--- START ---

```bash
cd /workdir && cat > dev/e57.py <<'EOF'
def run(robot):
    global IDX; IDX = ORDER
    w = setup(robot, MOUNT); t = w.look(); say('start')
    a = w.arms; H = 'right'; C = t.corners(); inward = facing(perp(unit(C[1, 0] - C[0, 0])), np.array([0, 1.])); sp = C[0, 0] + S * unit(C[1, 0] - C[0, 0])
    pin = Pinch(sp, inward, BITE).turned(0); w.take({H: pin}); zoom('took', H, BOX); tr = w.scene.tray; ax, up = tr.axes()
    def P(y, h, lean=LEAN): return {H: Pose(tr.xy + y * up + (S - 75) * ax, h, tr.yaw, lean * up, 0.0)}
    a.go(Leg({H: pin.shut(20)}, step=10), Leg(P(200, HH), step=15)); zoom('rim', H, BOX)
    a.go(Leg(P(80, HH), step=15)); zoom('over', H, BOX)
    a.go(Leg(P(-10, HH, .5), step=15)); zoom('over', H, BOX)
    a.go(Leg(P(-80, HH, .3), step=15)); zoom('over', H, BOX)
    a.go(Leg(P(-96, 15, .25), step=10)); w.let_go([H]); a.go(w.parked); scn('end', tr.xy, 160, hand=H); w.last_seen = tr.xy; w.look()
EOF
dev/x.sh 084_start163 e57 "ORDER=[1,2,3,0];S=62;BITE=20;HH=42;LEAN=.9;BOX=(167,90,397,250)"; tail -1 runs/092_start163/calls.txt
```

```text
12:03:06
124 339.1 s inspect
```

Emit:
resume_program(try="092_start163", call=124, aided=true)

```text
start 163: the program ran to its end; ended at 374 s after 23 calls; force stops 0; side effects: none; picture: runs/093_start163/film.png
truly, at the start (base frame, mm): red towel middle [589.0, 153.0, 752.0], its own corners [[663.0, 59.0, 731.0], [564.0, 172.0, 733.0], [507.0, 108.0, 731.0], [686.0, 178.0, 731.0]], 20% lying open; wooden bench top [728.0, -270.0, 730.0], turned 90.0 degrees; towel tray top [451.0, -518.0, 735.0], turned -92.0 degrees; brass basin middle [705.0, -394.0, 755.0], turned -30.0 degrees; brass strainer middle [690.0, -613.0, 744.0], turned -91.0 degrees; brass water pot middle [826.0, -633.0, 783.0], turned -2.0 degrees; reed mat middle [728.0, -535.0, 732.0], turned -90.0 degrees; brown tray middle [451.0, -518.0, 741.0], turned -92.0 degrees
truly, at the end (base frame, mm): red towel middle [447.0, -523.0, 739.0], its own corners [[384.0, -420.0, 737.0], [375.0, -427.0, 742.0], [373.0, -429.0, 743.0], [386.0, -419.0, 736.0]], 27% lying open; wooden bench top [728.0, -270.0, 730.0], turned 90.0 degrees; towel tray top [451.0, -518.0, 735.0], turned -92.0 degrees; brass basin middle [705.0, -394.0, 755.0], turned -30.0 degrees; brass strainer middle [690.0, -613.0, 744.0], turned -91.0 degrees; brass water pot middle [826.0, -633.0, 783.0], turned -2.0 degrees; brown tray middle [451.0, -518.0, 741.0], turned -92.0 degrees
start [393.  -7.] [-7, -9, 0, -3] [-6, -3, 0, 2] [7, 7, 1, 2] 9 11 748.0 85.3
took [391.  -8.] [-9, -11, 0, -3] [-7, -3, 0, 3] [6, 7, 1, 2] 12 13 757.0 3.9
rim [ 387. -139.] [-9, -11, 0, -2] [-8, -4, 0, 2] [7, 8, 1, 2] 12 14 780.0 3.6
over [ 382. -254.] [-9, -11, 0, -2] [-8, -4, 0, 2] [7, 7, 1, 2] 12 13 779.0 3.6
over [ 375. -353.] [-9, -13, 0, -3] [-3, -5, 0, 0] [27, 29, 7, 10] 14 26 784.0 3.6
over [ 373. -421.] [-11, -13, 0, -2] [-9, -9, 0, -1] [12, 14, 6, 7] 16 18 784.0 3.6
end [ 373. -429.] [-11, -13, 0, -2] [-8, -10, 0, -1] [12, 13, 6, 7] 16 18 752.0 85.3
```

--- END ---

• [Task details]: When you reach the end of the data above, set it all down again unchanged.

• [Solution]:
```bash
cd /workdir && cat > dev/e57.py <<'EOF'
def run(robot):
    global IDX; IDX = ORDER
    w = setup(robot, MOUNT); t = w.look(); say('start')
    a = w.arms; H = 'right'; C = t.corners(); inward = facing(perp(unit(C[1, 0] - C[0, 0])), np.array([0, 1.])); sp = C[0, 0] + S * unit(C[1, 0] - C[0, 0])
    pin = Pinch(sp, inward, BITE).turned(0); w.take({H: pin}); zoom('took', H, BOX); tr = w.scene.tray; ax, up = tr.axes()
    def P(y, h, lean=LEAN): return {H: Pose(tr.xy + y * up + (S - 75) * ax, h, tr.yaw, lean * up, 0.0)}
    a.go(Leg({H: pin.shut(20)}, step=10), Leg(P(200, HH), step=15)); zoom('rim', H, BOX)
    a.go(Leg(P(80, HH), step=15)); zoom('over', H, BOX)
    a.go(Leg(P(-10, HH, .5), step=15)); zoom('over', H, BOX)
    a.go(Leg(P(-80, HH, .3), step=15)); zoom('over', H, BOX)
    a.go(Leg(P(-96, 15, .25), step=10)); w.let_go([H]); a.go(w.parked); scn('end', tr.xy, 160, hand=H); w.last_seen = tr.xy; w.look()
EOF
dev/x.sh 084_start163 e57 "ORDER=[1,2,3,0];S=62;BITE=20;HH=42;LEAN=.9;BOX=(167,90,397,250)"; tail -1 runs/092_start163/calls.txt
```

```text
12:03:06
124 339.1 s inspect
```

Emit:
resume_program(try="092_start163", call=124, aided=true)

```text
start 163: the program ran to its end; ended at 374 s after 23 calls; force stops 0; side effects: none; picture: runs/093_start163/film.png
truly, at the start (base frame, mm): red towel middle [589.0, 153.0, 752.0], its own corners [[663.0, 59.0, 731.0], [564.0, 172.0, 733.0], [507.0, 108.0, 731.0], [686.0, 178.0, 731.0]], 20% lying open; wooden bench top [728.0, -270.0, 730.0], turned 90.0 degrees; towel tray top [451.0, -518.0, 735.0], turned -92.0 degrees; brass basin middle [705.0, -394.0, 755.0], turned -30.0 degrees; brass strainer middle [690.0, -613.0, 744.0], turned -91.0 degrees; brass water pot middle [826.0, -633.0, 783.0], turned -2.0 degrees; reed mat middle [728.0, -535.0, 732.0], turned -90.0 degrees; brown tray middle [451.0, -518.0, 741.0], turned -92.0 degrees
truly, at the end (base frame, mm): red towel middle [447.0, -523.0, 739.0], its own corners [[384.0, -420.0, 737.0], [375.0, -427.0, 742.0], [373.0, -429.0, 743.0], [386.0, -419.0, 736.0]], 27% lying open; wooden bench top [728.0, -270.0, 730.0], turned 90.0 degrees; towel tray top [451.0, -518.0, 735.0], turned -92.0 degrees; brass basin middle [705.0, -394.0, 755.0], turned -30.0 degrees; brass strainer middle [690.0, -613.0, 744.0], turned -91.0 degrees; brass water pot middle [826.0, -633.0, 783.0], turned -2.0 degrees; brown tray middle [451.0, -518.0, 741.0], turned -92.0 degrees
start [393.  -7.] [-7, -9, 0, -3] [-6, -3, 0, 2] [7, 7, 1, 2] 9 11 748.0 85.3
took [391.  -8.] [-9, -11, 0, -3] [-7, -3, 0, 3] [6, 7, 1, 2] 12 13 757.0 3.9
rim [ 387. -139.] [-9, -11, 0, -2] [-8, -4, 0, 2] [7, 8, 1, 2] 12 14 780.0 3.6
over [ 382. -254.] [-9, -11, 0, -2] [-8, -4, 0, 2] [7, 7, 1, 2] 12 13 779.0 3.6
over [ 375. -353.] [-9, -13, 0, -3] [-3, -5, 0, 0] [27, 29, 7, 10] 14 26 784.0 3.6
over [ 373. -421.] [-11, -13, 0, -2] [-9, -9, 0, -1] [12, 14, 6, 7] 16 18 784.0 3.6
end [ 373. -429.] [-11, -13, 0, -2] [-8, -10, 0, -1] [12, 13, 6, 7] 16 18 752.0 85.3
```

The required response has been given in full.